In her letter, Guillén clarified that her own academic work on digital asset market structure had been cited by Ripple not as an endorsement of such conflation, but as part of a broader discussion on how economic factors should be assessed.
She emphasized that no single factor, including speculative intent, should be determinative when applying securities laws to digital assets.
Instead, she argued, those factors must be weighed on a sliding scale grounded in legal obligations and historical regulatory practice.
Ripple’s original submission to the SEC’s Crypto Task Force came as Congress considered the CLARITY Act.
Source: sec.govAt the center of Ripple’s argument is the distinction between an asset and the transaction through which it may have been sold.
The company maintains that once an issuer’s enforceable promises have been fulfilled or expired, the asset itself should not remain subject to securities regulation indefinitely.
Treating it otherwise, the company argued, would collapse the difference between a contract and a commodity-like asset, expanding regulatory authority beyond its intended limits.
Ripple also pushed back against regulatory approaches that rely heavily on the “efforts of others” prong of the Howey test.
The company said focusing solely on buyers’ expectations of others’ efforts overlooks key elements of an investment contract, including a common enterprise and enforceable profit rights.
It added that price speculation alone does not make an asset a security unless it involves a legal claim on an issuer.
Guillén’s submission aligns with that view while stopping short of endorsing any single legislative proposal.
Separately, she released a discussion draft for a proposed Digital Markets Restructure Act of 2026, which has not been adopted by the SEC or the CFTC.
The draft outlines a new classification called “Digital Value Instruments” for assets that do not fit cleanly into existing securities or commodities frameworks and proposes a risk-based division of regulatory oversight between agencies.
The comments were part of a broader wave of submissions filed in late January, as industry participants, policy groups, and former regulators weighed in on market integrity, tokenization, and cross-border supervision.
Several contributors warned against broad exemptions for decentralized trading platforms.
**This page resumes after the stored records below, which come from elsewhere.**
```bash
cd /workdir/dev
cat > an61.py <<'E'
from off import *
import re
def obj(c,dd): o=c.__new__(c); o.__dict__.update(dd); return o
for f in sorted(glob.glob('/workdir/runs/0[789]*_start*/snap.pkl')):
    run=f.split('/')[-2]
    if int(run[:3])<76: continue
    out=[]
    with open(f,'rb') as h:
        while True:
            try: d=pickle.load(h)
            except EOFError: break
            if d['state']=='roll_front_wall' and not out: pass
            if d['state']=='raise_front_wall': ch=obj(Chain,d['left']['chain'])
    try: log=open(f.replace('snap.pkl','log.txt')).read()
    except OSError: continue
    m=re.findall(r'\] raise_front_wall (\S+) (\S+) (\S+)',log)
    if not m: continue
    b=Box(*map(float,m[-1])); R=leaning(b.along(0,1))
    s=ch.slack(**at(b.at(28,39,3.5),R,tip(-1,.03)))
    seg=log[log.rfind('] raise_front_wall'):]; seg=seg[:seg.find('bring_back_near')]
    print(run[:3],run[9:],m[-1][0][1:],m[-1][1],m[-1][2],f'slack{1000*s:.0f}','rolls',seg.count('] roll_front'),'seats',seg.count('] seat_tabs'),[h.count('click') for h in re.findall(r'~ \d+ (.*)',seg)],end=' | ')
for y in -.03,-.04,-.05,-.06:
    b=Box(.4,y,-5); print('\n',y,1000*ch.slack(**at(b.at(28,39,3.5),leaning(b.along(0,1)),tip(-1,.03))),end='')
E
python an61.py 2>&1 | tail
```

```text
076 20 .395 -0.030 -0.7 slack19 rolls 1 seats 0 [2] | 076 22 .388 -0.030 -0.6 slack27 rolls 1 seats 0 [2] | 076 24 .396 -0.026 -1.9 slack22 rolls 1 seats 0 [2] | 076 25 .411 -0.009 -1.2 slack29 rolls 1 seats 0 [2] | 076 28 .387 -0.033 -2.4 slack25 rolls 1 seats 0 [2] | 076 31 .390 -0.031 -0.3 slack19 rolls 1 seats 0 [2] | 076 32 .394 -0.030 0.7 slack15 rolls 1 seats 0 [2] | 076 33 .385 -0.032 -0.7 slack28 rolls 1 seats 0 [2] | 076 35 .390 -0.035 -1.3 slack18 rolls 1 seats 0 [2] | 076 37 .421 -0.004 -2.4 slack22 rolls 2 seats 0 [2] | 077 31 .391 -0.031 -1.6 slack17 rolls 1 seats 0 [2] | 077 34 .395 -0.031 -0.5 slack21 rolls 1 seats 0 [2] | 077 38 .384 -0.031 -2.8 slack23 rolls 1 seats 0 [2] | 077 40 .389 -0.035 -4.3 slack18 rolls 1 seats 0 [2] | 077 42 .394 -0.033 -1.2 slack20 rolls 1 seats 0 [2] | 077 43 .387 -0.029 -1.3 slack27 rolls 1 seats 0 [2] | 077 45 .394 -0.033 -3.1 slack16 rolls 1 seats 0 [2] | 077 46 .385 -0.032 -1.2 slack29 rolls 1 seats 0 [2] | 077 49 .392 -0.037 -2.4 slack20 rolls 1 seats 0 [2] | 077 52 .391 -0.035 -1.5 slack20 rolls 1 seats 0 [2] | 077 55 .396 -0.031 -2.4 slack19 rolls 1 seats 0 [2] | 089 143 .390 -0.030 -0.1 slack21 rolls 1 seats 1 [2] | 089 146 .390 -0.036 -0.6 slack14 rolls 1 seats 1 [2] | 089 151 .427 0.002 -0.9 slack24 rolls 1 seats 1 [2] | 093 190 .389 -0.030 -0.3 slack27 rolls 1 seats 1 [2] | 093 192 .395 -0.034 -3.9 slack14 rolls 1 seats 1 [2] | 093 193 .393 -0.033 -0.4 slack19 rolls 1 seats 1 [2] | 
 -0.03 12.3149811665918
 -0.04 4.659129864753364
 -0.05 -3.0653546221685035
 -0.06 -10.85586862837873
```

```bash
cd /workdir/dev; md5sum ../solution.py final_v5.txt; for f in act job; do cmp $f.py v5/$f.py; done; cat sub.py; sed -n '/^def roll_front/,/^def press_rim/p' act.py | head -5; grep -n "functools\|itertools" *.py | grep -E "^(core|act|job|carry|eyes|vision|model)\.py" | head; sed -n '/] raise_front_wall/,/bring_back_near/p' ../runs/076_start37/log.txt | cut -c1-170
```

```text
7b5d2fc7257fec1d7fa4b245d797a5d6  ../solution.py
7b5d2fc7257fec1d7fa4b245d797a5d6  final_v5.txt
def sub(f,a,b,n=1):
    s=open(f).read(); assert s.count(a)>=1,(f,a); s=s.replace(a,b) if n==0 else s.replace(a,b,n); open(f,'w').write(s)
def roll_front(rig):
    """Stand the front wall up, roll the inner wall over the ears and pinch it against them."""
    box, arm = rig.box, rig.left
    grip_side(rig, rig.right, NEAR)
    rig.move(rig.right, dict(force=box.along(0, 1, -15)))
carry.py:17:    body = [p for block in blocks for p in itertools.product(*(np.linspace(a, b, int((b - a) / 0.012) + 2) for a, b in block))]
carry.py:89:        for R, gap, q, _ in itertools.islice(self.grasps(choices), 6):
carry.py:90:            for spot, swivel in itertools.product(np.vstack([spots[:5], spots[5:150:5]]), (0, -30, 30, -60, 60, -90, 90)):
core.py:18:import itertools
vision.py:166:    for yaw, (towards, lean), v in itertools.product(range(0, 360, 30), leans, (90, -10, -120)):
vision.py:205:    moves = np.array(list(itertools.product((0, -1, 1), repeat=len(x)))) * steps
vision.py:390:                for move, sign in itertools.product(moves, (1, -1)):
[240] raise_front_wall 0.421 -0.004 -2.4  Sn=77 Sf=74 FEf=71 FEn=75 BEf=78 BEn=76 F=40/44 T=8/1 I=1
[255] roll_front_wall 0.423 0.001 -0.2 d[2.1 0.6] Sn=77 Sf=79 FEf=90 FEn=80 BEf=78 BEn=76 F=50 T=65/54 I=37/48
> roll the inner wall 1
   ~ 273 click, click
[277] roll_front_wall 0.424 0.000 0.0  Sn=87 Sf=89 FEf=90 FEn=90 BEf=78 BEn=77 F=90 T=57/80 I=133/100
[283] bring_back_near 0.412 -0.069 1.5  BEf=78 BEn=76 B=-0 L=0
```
Meanwhile, others urged Congress and regulators to preserve core investor protections without forcing digital assets into disclosure regimes designed for traditional equities.
The policy debate is unfolding as legislative momentum has slowed in the Senate.
This week, a winter storm in Washington delayed the Senate Agriculture Committee’s first markup vote on digital asset market structure legislation, further complicating an already uncertain timeline.
The Banking Committee’s parallel effort on the CLARITY Act has also been pushed back, leaving the Agriculture Committee’s bill as the most immediate vehicle for reform, despite visible partisan divisions.